Rosetta, which is a spacecraft launched by the European Space Agency (ESA) in 2004, is placed around 250 miles above the Earth's surface. It was launched to study the Comet 67P/Churyumov-Gerasimenko.

Maurizio Pajola, the astronomer who has been the part of Rosetta since it was launched, was going through few of the images taken by the spacecraft previously, when he discovered something strange.

What Did The Images Reveal?

While going through few of the images, his eyes fell on a picture from December 2015, which showed a bright white patch that shone from the comet's dim surface.

Another image was captured on July 4 by the OSIRIS device showed a bigger gash, which was more than 200 feet long. The gash was noticed around the cliff called Aswan, in the northern part of the comet.

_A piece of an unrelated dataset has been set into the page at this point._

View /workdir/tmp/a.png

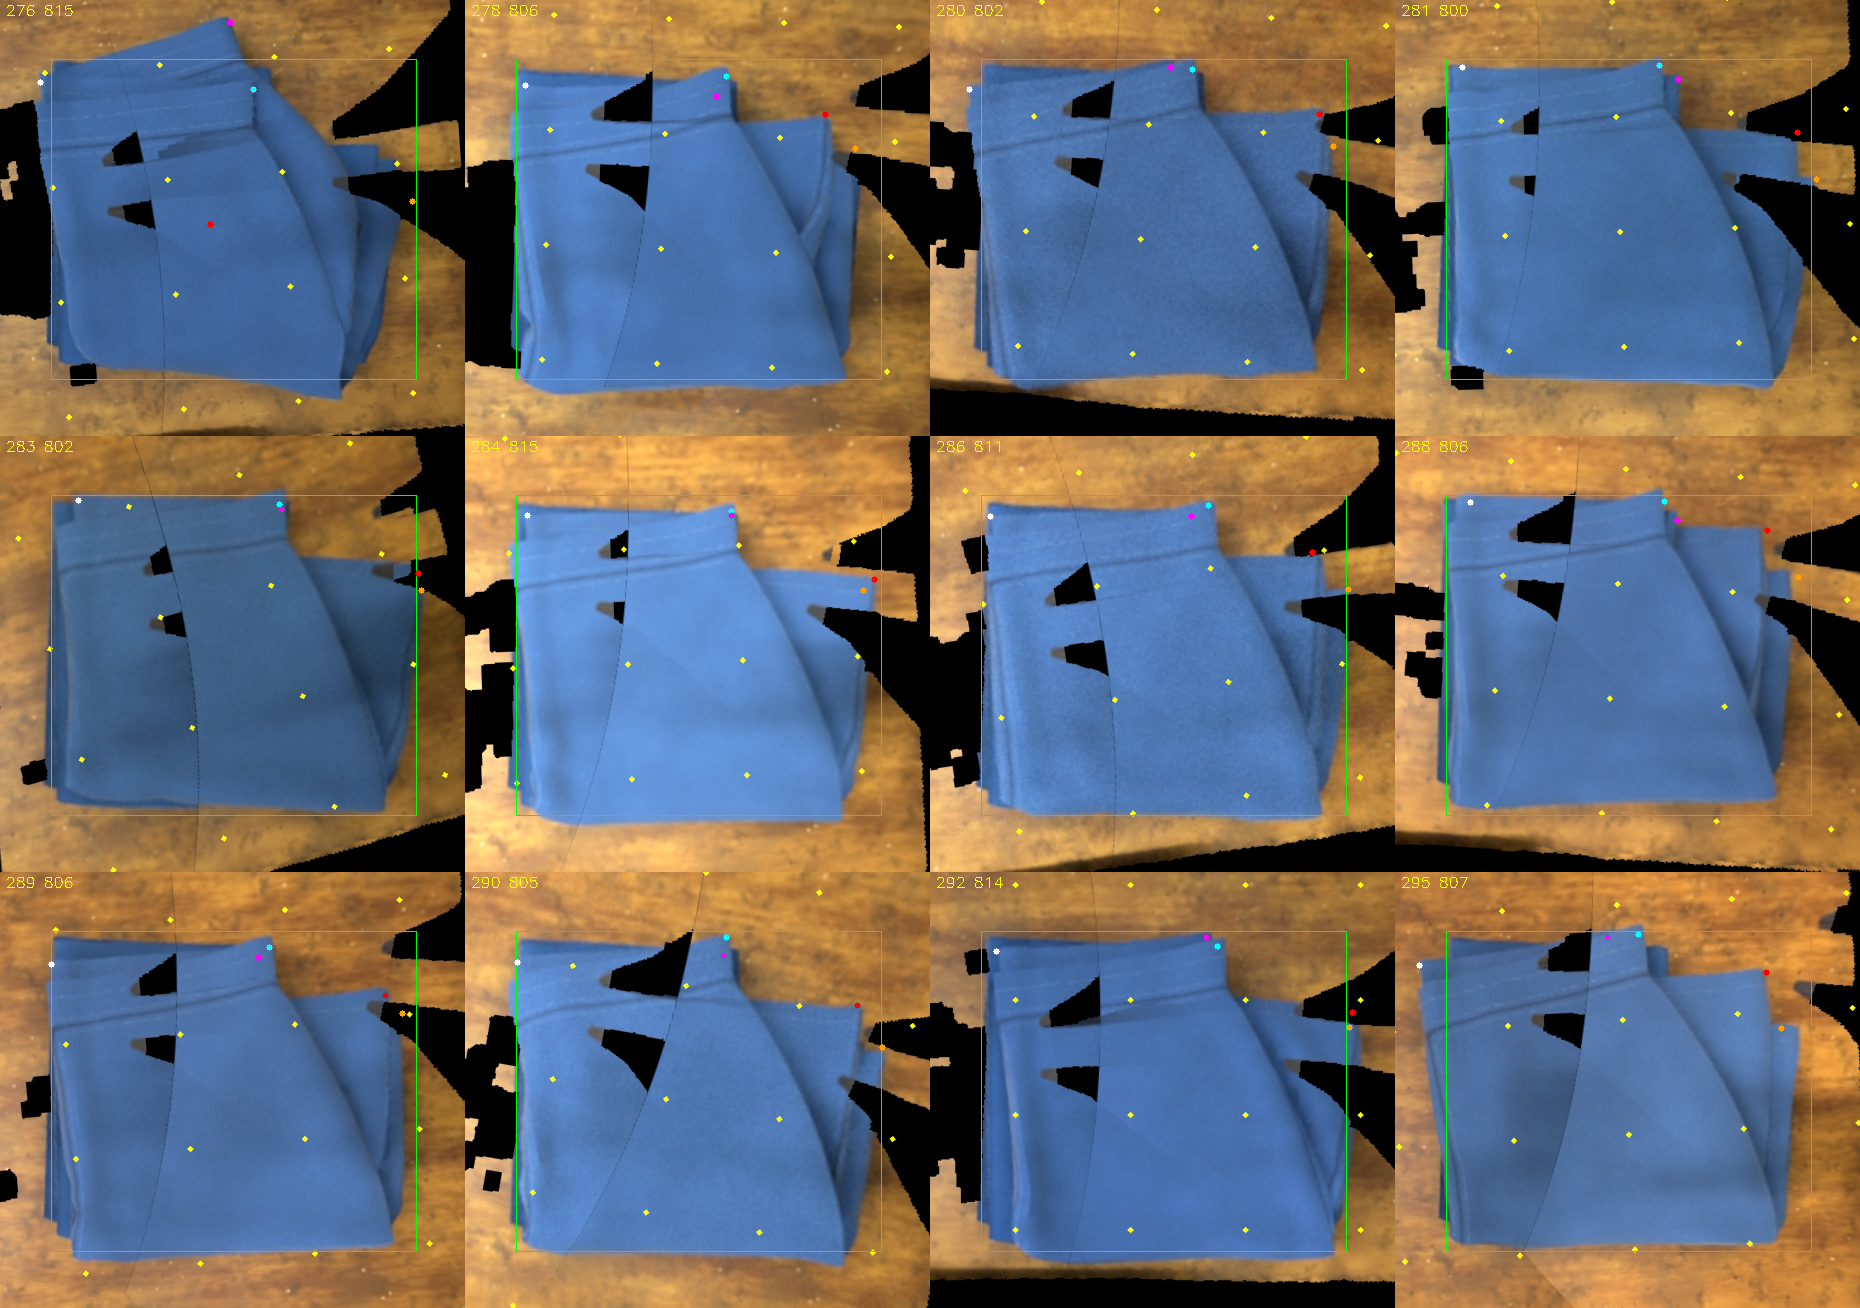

The last image captured by the OSIRIS instrument on July 10 showed a cloud of gas and dust ejecting from the comet. Images from five days later showed that the face of the Aswan cliff had collapsed, thus revealing the materials beneath which caused the landslides.

Landslide On Comet 67P

According to the images, the landslides captured on the Comet 67P/Churyumov-Gerasimenko was a huge lump of ice and a rock, which was supposedly equal to Mount Fuji.

However, the landslide captured by the Rosetta spacecraft is nothing as compared to those which occur on the Earth's surface. The Comet 67P/Churyumov-Gerasimenko, is so small that it has no gravity at all.

Thus, instead of falling down like an avalanche, the materials which fell from the fractured cliff face resulted in an "outburst" of around 22,000 cubic meters of materials. This can almost fill up nine Olympic swimming pools. However, the collapse of the Aswan allowed researchers to get a closer glimpse of what lies inside the comet.

What Led To The Landslide?

According to researchers, during 2015, the cliff was coming very close to the sun. Since then, the Comet 67P has no atmosphere. The part which faces the sun was exposed to huge amounts of heat, which may have led to the eventual landslide.

"This is the time where you get maximum activity, the time where you get maximum amount of change," says Ramy El-Maarry, the lead author on the Science study.

As a result, the Aswan cliff, which is placed in the northern hemisphere of the comet, experiences the coldest temperature of around minus 140-degree Celsius. However, it was due to the small ray of the sun, which slipped through the cliff, that it heated up by 50-degree Celsius, causing the cliff to fracture and ultimately collapse.

The first study about the landslides was published in the journal Nature Astronomy, and the second study was published in the journal Science.